Recursion naturally processes the list from the end toward the start.
When the recursive calls unwind, we count backwards.
When the count reaches the nth node from the end, we skip it by returning head.next instead of the current node.

Algorithm

Recursively go to the end of the list.
As recursion unwinds, decrement n each time you return.
When n becomes 0, this is the node to delete → return its next node.
Otherwise, return the current node to rebuild the list.
The head of the resulting rebuilt list is the final answer.

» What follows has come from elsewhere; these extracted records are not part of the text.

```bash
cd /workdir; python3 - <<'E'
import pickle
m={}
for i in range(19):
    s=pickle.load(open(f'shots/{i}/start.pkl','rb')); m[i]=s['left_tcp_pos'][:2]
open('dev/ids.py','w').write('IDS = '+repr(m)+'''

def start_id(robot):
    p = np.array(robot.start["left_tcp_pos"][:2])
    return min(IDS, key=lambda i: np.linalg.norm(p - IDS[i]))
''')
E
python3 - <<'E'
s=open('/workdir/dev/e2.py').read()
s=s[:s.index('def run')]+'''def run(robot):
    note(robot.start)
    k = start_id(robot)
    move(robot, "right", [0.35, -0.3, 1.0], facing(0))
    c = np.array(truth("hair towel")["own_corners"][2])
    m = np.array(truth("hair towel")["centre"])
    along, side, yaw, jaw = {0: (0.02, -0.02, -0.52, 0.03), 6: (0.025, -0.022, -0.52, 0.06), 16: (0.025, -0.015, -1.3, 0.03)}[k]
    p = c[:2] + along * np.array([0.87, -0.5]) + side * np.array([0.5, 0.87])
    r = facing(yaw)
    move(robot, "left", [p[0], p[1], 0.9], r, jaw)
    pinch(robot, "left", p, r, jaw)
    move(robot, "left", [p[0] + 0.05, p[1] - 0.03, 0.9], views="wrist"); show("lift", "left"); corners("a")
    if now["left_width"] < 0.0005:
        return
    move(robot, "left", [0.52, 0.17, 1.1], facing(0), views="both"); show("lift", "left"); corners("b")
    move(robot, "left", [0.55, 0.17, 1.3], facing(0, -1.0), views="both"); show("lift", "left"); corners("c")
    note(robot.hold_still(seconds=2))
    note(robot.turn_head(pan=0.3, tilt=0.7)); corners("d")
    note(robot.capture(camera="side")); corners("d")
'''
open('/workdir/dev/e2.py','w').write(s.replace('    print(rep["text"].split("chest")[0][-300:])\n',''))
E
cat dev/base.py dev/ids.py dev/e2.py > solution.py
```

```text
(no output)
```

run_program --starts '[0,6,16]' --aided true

# Definition for singly-linked list.
# class ListNode:
#     def __init__(self, val=0, next=None):
#         self.val = val
#         self.next = next

class Solution:
    def rec(self, head, n):
        if not head:
            return None

        head.next = self.rec(head.next, n)
        n[0] -= 1
        if n[0] == 0:
            return head.next
        return head

    def removeNthFromEnd(self, head, n):
        return self.rec(head, [n])

Time & Space Complexity

Time complexity: $O(N)$
Space complexity: $O(N)$ for recursion stack.

4. Two Pointers

Intuition

Use two pointers so that the gap between them is exactly n.
Move the right pointer n steps ahead first.
Then move both pointers together.
When the right pointer reaches the end, the left pointer will be just before the node we must remove.
This avoids counting the entire list and removes the target in one pass.

Algorithm

Create a dummy node pointing to the head (helps handle deletion of the first node).
Set two pointers:
- left at dummy
- right at head
Move right forward n steps.
Move both pointers until right reaches the end.
Now left.next is the node to delete → skip it by doing left.next = left.next.next.
Return dummy.next as the updated head.

# Definition for singly-linked list.
# class ListNode:
#     def __init__(self, val=0, next=None):
#         self.val = val
#         self.next = next

class Solution:
    def removeNthFromEnd(self, head: Optional[ListNode], n: int) -> Optional[ListNode]:
        dummy = ListNode(0, head)
        left = dummy
        right = head

        while n > 0:
            right = right.next
            n -= 1

        while right:
            left = left.next
            right = right.next

        left.next = left.next.next
        return dummy.next

Time & Space Complexity

Time complexity: $O(N)$
Space complexity: $O(1)$

Common Pitfalls

Forgetting to Handle Head Removal

When n equals the length of the list, the head node itself must be removed. Without a dummy node or explicit check for this case, the code may crash or return incorrect results. Always verify your solution works when the target is the first node.

Off-by-One Errors in Pointer Positioning

The two-pointer technique requires the left pointer to stop at the node before the one to delete. A common mistake is advancing right by n-1 instead of n steps, causing the wrong node to be removed. Carefully trace through a small example to confirm your gap is correct.

Not Returning the Updated Head

After modifying the list, forgetting to return dummy.next (or the updated head) results in returning a stale reference. This is especially problematic when the original head was deleted. Always ensure your return statement reflects any structural changes to the list.